ЕВРОПОЦЕНТРИЧНОСТЬ ПОРА ПРЕОДОЛЕВАТЬ!
Важно, чтобы и русские спокойно, без надрыва и срывов в мракобесие могли сказать: «Мы – не Европа»
Накануне Нового года руководитель Института всеобщей истории РАН, сопредседатель Российского исторического общества (РИО), академик Александр Чубарьян сообщил о завершении разработки новой концепции преподавания всеобщей истории в школе. Авторы концепции решили сделать курс менее европоцентричным, уделив больше внимания Азии, Африке с Океанией и Латинской Америке. Ожидается, что на основании историко-культурного стандарта создадут новое поколение учебников по мировой истории. В феврале концепция должна быть направлена на обсуждение экспертам в РИО, Российское военно-историческое общество, Российскую академию образования, МГУ и РГГУ. К 15 марта будет завершен сбор замечаний, а в конце апреля проект направят в Минпросвещения РФ. Мы спросили, что думает по этому поводу профессор Европейского университета в Санкт-Петербурге, научный руководитель Центра по изучению культурной памяти и символической политики Алексей Миллер.
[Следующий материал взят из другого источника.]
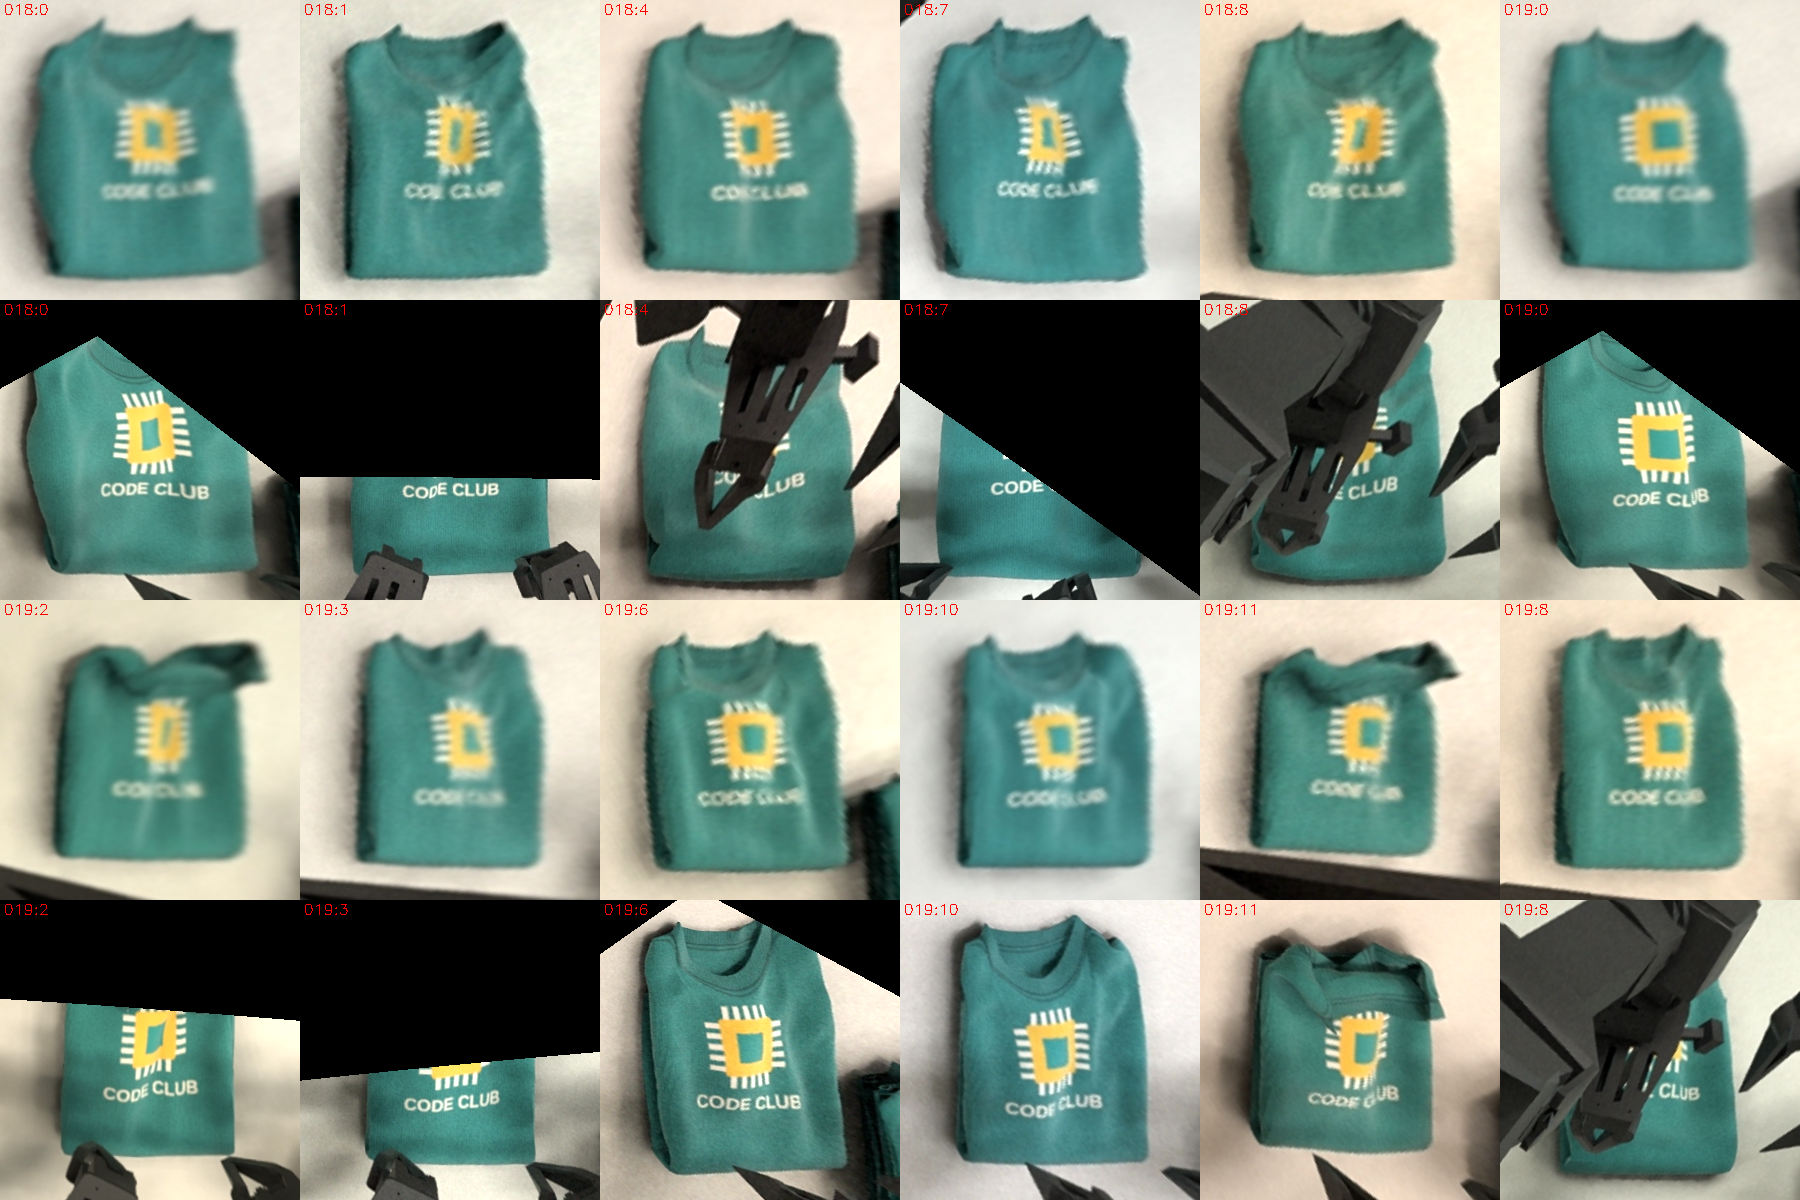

– Проект новой концепции вызвал бурную реакцию: одни считают, что Россия – часть Европы и что уход в сторону Азии – Африки – Латинской Америки недопустим, другие уверены, что это оправданно.
– Я не знаю, как выглядит программа, которую предлагает академик Чубарьян. Могу высказать лишь свои предположения. С точки зрения историка-профессионала, приоритет евроцентричности в наших школьных учебниках и в нашей историографии вообще не подлежит сомнению. И очевидно, что это перекос. Поэтому попытка написать всемирную историю может быть эффективно осуществлена только человеком, который изначально не специализировался на Европе. Например, довольно успешно сделал это немецкий историк Юрген Остерхаммель, занимавшийся историей Китая. Его книга называется «Преображение мира». Мы уже несколько лет ждем ее русского перевода.
– Можно ли сказать, что вы сторонник ухода от евроцентричности?
– Давайте я отвечу по пунктам. Пункт первый: евроцентричность – порок, который следует преодолевать. Пункт второй: в современном мире откат от евроцентричности происходит в разных странах – и в Европе, и в Америке. И это во многом связано с новым осмыслением наследия колониализма. Нам сложно оценить, насколько удачно это у них получается, потому что всегда в таких перестройках случаются перекосы. Чем мотивированы люди, которые предлагают такой пересмотр у нас, большой вопрос. Это вряд ли попытка быстренько догнать Европу, имитируя ее в антиколониальном пафосе современной историографии.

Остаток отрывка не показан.